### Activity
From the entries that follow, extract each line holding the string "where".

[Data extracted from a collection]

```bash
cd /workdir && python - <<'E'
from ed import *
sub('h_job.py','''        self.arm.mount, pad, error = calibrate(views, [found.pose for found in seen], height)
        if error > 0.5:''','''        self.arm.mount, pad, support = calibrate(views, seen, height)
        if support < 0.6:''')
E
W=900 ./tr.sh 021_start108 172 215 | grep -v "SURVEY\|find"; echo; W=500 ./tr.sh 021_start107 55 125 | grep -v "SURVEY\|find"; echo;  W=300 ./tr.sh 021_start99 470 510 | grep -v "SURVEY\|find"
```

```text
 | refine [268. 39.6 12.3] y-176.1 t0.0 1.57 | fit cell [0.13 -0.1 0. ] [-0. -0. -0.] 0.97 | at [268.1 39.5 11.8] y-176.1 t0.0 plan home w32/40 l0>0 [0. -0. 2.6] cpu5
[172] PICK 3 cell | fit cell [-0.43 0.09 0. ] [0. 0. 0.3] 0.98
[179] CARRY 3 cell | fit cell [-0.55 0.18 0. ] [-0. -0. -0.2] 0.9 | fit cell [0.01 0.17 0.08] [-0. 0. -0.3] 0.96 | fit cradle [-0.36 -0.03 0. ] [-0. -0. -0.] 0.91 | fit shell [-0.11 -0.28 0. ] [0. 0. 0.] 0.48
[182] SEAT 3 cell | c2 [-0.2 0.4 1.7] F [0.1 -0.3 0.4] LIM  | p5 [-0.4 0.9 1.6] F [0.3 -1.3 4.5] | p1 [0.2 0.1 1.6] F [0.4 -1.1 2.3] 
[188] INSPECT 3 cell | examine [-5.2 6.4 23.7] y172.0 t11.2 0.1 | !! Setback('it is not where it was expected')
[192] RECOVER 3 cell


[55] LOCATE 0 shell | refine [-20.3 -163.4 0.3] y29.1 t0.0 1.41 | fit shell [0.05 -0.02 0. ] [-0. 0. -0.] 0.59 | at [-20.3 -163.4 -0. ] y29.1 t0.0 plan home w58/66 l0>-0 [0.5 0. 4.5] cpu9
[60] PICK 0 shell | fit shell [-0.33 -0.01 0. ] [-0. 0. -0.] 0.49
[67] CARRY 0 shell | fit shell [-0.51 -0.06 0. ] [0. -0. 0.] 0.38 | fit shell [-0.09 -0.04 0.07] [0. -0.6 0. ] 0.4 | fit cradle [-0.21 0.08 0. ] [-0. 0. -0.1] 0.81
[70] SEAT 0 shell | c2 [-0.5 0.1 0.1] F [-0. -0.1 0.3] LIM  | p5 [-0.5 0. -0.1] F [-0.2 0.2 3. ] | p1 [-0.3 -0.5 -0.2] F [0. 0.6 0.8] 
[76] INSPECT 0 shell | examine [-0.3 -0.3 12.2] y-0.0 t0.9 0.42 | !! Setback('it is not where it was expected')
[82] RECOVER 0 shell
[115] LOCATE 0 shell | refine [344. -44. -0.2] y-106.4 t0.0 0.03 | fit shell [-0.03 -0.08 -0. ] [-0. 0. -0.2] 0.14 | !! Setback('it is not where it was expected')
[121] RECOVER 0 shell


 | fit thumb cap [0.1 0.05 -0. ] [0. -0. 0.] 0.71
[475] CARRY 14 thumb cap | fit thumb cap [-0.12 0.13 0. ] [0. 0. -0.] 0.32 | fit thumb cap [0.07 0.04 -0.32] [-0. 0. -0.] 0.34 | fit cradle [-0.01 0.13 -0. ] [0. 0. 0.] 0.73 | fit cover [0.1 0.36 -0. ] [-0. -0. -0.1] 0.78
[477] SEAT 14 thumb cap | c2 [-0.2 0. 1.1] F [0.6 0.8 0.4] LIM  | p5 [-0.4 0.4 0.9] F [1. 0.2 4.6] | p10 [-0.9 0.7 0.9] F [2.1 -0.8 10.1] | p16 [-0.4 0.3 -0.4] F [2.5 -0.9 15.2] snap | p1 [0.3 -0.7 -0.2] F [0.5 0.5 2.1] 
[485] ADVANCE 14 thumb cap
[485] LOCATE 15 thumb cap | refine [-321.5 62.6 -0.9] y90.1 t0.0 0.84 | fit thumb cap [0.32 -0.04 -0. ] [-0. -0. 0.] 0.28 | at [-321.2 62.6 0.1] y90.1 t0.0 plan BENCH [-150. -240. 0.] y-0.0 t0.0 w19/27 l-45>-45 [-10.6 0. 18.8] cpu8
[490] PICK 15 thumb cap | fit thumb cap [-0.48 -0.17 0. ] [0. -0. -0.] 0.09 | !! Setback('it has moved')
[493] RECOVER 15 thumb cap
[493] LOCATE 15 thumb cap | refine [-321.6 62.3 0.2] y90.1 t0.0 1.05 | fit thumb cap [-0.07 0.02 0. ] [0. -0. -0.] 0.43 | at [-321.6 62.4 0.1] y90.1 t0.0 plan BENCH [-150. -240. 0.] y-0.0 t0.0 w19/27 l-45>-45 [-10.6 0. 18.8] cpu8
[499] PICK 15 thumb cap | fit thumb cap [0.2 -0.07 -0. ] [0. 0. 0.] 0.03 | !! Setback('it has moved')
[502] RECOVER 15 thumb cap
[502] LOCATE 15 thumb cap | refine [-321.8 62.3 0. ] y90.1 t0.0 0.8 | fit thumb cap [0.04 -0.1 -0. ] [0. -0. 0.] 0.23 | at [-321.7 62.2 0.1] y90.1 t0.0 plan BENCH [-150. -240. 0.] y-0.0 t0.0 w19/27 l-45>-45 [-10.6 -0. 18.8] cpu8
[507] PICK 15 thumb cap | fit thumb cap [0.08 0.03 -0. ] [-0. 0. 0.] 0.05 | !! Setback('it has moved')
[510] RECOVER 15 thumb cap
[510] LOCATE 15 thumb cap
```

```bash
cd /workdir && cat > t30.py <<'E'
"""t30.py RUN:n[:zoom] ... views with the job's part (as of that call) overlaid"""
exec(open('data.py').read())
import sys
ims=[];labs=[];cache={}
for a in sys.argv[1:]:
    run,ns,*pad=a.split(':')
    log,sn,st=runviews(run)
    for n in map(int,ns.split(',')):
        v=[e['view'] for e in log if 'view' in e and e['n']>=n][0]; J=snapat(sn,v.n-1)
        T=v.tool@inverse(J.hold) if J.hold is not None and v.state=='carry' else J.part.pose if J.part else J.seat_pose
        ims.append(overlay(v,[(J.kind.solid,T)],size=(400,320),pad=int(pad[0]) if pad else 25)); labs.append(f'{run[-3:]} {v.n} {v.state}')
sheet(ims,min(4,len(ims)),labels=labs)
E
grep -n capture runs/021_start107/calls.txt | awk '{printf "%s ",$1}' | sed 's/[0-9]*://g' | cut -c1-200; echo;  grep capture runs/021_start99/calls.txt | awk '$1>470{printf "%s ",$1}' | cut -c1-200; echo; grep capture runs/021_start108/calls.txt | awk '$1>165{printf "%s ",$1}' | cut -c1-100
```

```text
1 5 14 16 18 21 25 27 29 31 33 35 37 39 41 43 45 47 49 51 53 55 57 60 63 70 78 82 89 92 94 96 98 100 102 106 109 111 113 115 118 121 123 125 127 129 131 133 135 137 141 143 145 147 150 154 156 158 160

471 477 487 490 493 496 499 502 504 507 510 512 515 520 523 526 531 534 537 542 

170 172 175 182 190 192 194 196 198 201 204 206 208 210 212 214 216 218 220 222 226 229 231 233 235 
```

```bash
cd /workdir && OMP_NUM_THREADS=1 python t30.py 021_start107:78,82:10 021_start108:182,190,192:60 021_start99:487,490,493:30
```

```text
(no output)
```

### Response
[188] INSPECT 3 cell | examine [-5.2 6.4 23.7] y172.0 t11.2 0.1 | !! Setback('it is not where it was expected')
[76] INSPECT 0 shell | examine [-0.3 -0.3 12.2] y-0.0 t0.9 0.42 | !! Setback('it is not where it was expected')
[115] LOCATE 0 shell | refine [344. -44. -0.2] y-106.4 t0.0 0.03 | fit shell [-0.03 -0.08 -0. ] [-0. 0. -0.2] 0.14 | !! Setback('it is not where it was expected')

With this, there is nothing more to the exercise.